Secondly, Lawless-Gunn said that organisations should not underestimate the role branding plays in getting people invested in change. She explained:
That's really critical to the success of the platform. Here at Chewy, branding is everything. So putting together branding for anything customer facing was really critical. We established characters (puppy names) that represented IT, HR and facilities. All three of our puppies roll up to one kennel, being the Kennel Club, our unified portal. The importance of sharing your icons in your advertising throughout the organisation is really critical. The overall usability and getting the buy-in of the organisation to use the tool that you've implemented. Being creative through branding allowed us quickly to make those changes in the organisation.
Thirdly, Lawless-Gunn said that companies shouldn't underestimate the level of effort required in reaching the different maturity levels in rolling out a new platform. She advises that those in charge should build in a buffer of a few works or a sprint in the development cycles, so as not to overcommit. The final key takeaways include:
Really identify your platform's roadmap. And it's okay to have only a roadmap for six months or a year, you don't need to solve world hunger immediately! Start with the little things you can control. So start with three months, six months, a year. Work into a long term roadmap that fits your organisation's needs.

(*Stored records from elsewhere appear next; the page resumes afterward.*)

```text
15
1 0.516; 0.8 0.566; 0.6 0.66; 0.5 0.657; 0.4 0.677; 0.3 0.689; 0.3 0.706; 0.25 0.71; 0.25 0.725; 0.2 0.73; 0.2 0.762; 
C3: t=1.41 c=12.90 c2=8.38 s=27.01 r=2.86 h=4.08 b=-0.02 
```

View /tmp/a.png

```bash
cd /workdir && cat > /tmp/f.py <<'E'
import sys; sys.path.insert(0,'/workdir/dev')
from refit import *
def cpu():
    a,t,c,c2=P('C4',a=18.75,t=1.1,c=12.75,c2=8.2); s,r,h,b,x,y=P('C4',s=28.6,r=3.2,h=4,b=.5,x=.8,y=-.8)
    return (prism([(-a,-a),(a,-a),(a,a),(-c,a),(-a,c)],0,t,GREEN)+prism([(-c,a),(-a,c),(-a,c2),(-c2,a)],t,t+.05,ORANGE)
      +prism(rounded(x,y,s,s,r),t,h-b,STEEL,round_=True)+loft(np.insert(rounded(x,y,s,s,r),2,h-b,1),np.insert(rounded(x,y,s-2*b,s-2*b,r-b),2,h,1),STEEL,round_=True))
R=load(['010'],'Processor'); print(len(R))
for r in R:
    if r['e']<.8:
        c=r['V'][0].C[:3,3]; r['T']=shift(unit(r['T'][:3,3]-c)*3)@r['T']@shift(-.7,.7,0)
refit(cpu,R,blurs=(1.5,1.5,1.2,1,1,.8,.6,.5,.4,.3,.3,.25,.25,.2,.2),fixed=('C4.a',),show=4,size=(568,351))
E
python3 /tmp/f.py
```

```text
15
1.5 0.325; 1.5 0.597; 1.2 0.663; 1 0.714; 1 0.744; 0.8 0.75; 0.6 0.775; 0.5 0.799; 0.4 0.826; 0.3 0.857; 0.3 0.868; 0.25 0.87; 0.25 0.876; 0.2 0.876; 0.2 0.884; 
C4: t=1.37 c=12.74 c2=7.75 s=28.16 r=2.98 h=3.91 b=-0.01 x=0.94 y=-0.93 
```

One of the last key takeaways and lessons learned that we've had is really the importance of knowing your stakeholders. We've learned the hard way that the way your approach key team members is very different than the way you work with facilities. Legal, HR, everyone is different. All of their needs are different. Some organisations and groups want to move very fast and some are very slow moving, so really knowing your stakeholders is really critical to the overall success of the platform.
And my last point on lessons learned is really hire the right talent. Make sure you do your due diligence, make sure that you find the right fit for the organisation. And know when to hire your own direct hire versus when to rely on third parties to help implement. IT's really going to be the success of the platform.